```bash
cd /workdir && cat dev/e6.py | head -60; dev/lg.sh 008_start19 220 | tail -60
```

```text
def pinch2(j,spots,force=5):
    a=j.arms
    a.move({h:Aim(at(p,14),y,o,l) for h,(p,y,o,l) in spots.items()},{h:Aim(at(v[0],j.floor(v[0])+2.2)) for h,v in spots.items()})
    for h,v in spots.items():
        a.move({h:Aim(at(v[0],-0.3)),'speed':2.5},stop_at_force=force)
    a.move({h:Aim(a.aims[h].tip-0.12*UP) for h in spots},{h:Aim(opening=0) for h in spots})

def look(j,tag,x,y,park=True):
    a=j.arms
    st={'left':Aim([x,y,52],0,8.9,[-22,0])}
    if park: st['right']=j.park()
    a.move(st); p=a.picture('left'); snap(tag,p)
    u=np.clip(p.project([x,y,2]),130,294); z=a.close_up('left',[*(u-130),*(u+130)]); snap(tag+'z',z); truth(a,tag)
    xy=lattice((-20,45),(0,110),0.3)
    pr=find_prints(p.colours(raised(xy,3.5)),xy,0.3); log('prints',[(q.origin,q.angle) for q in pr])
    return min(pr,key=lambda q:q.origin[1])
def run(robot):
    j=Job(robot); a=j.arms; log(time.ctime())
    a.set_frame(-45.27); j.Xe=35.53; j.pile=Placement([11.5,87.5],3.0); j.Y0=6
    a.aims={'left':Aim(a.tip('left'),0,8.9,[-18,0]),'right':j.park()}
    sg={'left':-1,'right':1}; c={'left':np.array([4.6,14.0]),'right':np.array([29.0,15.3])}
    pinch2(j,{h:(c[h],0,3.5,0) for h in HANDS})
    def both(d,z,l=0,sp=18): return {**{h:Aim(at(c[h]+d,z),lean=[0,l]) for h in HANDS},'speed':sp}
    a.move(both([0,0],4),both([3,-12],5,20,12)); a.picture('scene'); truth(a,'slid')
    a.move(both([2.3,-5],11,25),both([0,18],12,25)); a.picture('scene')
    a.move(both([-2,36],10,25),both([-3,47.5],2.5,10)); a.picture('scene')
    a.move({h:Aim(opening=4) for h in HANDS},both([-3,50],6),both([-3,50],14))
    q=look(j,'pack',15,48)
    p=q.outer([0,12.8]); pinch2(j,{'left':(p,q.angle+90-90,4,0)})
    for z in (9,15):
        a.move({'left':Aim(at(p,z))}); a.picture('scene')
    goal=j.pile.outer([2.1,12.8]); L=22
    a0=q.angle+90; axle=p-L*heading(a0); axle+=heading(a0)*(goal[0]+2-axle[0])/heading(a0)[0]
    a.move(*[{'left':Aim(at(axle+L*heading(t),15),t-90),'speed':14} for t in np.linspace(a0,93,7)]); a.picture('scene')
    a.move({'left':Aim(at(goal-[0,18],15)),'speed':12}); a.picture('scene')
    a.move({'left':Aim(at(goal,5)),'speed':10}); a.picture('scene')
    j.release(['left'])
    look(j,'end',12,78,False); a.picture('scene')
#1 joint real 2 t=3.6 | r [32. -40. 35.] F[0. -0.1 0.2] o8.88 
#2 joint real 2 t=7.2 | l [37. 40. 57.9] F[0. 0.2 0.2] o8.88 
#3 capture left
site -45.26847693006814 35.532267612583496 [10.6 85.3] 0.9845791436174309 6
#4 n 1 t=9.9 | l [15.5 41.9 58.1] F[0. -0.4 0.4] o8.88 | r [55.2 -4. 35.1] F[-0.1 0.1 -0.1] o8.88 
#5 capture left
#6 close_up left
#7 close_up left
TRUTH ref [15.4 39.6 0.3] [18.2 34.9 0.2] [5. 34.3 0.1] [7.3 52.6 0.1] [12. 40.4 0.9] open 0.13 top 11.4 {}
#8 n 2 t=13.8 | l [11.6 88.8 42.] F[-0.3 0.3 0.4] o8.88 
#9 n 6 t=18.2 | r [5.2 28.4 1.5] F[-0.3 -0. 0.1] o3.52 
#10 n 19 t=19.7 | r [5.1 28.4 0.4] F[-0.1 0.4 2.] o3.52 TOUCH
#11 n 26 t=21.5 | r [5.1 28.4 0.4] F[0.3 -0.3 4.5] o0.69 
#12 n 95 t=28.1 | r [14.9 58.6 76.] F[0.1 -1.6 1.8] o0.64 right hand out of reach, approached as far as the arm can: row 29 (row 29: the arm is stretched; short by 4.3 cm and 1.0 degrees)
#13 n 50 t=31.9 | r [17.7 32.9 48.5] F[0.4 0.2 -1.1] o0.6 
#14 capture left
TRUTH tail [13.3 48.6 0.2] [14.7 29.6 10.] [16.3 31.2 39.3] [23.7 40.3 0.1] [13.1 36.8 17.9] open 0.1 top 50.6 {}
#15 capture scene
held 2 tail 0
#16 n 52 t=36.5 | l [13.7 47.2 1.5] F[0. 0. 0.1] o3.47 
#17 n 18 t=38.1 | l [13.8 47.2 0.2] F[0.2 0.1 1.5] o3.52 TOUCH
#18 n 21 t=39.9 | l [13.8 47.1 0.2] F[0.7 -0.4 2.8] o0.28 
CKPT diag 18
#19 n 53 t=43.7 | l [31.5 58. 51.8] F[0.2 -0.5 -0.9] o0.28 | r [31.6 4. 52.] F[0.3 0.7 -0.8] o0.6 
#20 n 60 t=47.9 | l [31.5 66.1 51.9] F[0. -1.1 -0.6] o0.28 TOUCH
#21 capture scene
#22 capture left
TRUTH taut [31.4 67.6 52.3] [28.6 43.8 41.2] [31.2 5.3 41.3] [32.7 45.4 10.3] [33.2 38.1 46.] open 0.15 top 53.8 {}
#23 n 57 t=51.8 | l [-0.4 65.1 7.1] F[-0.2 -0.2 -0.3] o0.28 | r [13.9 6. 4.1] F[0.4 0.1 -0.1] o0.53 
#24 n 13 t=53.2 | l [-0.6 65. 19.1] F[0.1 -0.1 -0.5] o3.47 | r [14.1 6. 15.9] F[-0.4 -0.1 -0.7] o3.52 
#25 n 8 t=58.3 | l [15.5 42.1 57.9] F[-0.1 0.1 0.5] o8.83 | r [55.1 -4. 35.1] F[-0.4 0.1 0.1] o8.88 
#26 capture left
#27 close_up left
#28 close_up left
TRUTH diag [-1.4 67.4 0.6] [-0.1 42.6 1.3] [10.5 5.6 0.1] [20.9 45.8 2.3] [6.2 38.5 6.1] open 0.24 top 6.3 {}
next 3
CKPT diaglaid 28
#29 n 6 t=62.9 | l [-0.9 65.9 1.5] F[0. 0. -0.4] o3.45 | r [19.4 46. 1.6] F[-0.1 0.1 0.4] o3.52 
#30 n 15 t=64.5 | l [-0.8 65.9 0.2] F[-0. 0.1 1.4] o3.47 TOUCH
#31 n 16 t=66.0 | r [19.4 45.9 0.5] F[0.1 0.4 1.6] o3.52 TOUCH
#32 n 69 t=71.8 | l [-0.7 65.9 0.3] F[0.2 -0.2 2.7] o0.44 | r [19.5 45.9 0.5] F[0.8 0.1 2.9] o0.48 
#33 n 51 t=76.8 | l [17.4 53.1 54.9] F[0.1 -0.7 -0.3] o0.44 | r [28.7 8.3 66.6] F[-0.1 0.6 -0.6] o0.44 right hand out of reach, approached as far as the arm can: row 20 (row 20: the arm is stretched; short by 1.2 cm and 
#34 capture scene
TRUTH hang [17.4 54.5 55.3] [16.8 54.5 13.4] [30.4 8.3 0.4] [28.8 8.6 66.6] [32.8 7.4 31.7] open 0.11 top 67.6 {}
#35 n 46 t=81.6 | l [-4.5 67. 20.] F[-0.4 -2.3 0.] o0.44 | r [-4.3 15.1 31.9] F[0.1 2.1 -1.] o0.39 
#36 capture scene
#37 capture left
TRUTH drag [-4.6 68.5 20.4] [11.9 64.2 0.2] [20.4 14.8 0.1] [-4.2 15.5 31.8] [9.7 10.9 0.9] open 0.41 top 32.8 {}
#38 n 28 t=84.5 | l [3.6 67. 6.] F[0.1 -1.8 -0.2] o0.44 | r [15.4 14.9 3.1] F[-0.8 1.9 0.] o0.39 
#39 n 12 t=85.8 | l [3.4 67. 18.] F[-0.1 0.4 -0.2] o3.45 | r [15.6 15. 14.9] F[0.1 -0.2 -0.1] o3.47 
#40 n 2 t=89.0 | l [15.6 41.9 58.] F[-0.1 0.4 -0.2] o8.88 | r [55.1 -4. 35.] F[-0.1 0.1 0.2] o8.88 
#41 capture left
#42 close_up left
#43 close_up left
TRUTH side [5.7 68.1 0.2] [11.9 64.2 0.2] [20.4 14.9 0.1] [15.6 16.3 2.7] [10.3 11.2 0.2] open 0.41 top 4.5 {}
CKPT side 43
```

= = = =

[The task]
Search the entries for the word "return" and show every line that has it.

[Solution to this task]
    return min(pr,key=lambda q:q.origin[1])
    def both(d,z,l=0,sp=18): return {**{h:Aim(at(c[h]+d,z),lean=[0,l]) for h in HANDS},'speed':sp}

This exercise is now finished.